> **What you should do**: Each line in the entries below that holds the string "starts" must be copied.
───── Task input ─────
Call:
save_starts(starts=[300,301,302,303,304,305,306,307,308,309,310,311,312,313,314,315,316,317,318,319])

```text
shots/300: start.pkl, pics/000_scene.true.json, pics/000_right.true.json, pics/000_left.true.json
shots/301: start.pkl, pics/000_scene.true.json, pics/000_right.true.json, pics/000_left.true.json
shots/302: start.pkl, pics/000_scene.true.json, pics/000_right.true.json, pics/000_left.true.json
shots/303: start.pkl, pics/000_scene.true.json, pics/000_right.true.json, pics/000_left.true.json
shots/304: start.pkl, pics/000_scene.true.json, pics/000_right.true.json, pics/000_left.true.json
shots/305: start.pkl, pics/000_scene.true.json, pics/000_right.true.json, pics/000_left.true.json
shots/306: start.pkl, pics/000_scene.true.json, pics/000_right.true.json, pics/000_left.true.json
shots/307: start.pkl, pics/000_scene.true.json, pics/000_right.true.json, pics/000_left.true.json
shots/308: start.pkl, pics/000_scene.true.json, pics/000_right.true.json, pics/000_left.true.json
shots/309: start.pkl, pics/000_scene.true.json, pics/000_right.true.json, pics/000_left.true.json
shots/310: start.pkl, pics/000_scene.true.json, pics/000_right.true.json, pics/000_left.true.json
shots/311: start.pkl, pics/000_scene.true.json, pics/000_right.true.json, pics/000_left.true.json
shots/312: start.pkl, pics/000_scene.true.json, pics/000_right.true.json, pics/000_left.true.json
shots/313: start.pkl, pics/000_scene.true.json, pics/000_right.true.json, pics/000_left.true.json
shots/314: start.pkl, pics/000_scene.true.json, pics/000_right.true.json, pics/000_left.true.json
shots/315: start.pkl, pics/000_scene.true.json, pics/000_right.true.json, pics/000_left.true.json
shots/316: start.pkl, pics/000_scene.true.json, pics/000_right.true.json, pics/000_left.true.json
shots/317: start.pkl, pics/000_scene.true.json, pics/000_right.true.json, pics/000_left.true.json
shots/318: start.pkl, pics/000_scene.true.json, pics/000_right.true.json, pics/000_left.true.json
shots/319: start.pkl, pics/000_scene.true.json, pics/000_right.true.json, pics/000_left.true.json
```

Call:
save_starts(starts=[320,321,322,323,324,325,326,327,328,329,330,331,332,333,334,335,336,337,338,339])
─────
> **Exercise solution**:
save_starts(starts=[300,301,302,303,304,305,306,307,308,309,310,311,312,313,314,315,316,317,318,319])
save_starts(starts=[320,321,322,323,324,325,326,327,328,329,330,331,332,333,334,335,336,337,338,339])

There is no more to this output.